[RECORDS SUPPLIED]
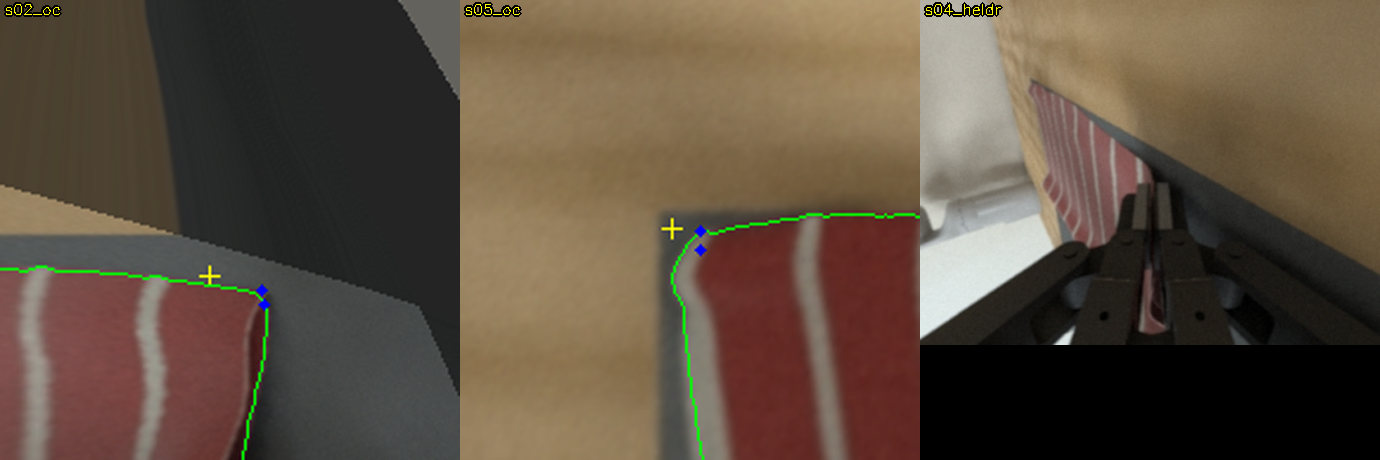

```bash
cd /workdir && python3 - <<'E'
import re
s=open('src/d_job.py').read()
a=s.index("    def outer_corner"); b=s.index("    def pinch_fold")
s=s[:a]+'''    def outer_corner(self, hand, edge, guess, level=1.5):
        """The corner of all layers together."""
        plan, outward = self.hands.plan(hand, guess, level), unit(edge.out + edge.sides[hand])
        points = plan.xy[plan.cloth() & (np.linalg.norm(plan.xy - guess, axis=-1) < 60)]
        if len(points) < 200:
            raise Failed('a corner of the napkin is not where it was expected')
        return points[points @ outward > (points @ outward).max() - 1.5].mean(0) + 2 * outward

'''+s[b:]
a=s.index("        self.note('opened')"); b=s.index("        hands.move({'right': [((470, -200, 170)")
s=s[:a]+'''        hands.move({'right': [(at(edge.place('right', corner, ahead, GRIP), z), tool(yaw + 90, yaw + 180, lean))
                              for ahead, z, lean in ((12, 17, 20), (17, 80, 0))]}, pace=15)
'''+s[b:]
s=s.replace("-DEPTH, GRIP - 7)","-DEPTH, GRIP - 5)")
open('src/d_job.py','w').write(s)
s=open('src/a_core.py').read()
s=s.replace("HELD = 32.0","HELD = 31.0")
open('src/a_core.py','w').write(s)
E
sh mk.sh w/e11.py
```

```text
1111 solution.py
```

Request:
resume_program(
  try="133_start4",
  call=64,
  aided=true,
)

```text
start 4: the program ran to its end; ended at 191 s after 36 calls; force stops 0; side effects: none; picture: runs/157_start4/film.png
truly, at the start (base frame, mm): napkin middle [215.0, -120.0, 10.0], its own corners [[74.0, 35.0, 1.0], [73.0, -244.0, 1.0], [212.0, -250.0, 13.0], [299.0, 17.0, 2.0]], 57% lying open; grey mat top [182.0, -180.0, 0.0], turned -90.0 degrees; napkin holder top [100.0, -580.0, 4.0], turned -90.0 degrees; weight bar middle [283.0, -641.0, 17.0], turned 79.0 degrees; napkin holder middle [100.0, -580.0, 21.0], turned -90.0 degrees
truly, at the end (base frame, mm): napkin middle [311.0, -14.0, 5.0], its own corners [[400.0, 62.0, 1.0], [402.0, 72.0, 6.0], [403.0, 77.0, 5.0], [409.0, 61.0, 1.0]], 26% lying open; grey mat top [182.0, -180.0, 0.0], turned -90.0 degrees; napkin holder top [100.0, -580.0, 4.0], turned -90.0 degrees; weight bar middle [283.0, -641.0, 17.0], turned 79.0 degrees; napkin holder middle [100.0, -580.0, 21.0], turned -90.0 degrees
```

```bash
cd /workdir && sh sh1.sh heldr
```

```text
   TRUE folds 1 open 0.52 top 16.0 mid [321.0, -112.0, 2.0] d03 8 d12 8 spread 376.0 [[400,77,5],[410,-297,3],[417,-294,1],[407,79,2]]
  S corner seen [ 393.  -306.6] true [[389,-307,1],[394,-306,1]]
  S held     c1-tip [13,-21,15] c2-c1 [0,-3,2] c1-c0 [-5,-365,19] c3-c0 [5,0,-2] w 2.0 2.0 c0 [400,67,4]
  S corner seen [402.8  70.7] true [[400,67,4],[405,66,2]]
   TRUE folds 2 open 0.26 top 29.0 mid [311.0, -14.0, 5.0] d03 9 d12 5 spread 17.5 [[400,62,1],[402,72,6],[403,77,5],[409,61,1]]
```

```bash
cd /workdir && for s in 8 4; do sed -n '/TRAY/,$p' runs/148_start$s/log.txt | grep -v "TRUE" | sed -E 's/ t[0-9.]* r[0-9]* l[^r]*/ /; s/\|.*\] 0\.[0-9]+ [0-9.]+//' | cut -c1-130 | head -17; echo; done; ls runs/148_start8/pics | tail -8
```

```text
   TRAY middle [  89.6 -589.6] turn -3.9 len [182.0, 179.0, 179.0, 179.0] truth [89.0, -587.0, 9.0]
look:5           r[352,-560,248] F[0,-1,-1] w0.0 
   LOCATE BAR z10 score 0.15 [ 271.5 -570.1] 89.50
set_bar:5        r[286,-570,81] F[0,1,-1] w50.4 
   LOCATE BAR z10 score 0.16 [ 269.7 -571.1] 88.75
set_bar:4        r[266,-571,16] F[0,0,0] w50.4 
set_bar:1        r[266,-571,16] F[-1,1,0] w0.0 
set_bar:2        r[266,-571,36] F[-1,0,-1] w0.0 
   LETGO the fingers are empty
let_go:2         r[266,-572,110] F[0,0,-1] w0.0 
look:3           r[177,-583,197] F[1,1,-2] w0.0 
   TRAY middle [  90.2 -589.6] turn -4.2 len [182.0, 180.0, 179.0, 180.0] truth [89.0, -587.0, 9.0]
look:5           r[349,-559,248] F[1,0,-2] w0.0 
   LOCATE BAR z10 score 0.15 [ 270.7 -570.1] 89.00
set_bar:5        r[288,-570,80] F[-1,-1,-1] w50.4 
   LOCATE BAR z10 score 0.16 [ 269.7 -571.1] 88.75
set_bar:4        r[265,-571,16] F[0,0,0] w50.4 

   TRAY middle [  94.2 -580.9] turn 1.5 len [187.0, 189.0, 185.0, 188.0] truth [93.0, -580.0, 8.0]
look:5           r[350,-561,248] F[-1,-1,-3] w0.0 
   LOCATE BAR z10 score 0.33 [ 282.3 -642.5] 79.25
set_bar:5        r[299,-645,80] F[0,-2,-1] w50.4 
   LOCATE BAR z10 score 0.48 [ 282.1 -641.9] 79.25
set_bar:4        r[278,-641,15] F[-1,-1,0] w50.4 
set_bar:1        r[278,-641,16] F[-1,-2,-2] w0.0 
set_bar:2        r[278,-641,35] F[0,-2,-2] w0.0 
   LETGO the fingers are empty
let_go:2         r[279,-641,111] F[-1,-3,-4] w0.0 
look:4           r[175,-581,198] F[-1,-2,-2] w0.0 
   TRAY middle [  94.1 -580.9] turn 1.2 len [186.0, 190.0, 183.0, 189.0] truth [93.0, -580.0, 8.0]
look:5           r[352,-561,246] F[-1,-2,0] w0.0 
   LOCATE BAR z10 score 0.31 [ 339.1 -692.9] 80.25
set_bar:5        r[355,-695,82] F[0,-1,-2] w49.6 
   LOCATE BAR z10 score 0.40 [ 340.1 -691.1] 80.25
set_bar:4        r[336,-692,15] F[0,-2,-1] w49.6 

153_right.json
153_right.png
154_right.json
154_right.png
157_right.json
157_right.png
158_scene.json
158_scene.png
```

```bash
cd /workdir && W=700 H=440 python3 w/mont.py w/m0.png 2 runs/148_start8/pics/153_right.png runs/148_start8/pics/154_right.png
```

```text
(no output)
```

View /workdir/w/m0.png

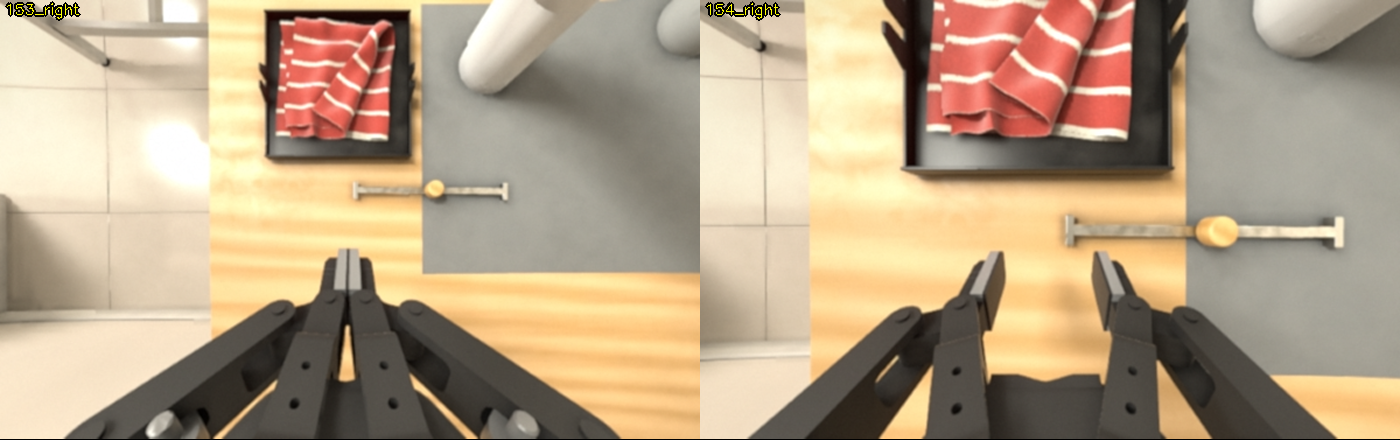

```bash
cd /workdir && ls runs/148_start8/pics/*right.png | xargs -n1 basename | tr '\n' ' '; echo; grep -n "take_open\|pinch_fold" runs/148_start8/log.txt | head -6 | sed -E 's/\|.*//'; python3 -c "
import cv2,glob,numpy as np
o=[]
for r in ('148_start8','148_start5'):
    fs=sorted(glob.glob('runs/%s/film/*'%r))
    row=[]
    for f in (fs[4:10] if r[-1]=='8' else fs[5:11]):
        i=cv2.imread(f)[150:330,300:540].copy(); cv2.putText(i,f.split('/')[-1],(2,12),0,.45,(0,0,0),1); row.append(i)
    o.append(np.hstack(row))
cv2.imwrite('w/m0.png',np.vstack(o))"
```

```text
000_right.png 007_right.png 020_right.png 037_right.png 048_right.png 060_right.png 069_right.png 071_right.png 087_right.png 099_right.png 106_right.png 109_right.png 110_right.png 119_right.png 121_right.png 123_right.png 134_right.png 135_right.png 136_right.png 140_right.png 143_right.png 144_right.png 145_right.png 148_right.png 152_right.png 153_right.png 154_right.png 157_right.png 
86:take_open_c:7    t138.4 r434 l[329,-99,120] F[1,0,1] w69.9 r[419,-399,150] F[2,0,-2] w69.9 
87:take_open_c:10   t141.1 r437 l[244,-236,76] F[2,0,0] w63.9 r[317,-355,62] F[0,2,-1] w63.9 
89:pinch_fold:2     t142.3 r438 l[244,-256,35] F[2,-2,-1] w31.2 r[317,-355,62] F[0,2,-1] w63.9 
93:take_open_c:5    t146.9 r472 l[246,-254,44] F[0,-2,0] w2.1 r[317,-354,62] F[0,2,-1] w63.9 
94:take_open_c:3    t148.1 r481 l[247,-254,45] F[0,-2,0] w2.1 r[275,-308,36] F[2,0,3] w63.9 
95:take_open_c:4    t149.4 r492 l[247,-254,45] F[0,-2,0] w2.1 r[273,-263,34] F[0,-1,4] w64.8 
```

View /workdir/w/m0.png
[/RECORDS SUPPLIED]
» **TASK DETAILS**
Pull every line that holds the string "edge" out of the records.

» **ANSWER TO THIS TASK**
s=s[:a]+'''    def outer_corner(self, hand, edge, guess, level=1.5):
        plan, outward = self.hands.plan(hand, guess, level), unit(edge.out + edge.sides[hand])
s=s[:a]+'''        hands.move({'right': [(at(edge.place('right', corner, ahead, GRIP), z), tool(yaw + 90, yaw + 180, lean))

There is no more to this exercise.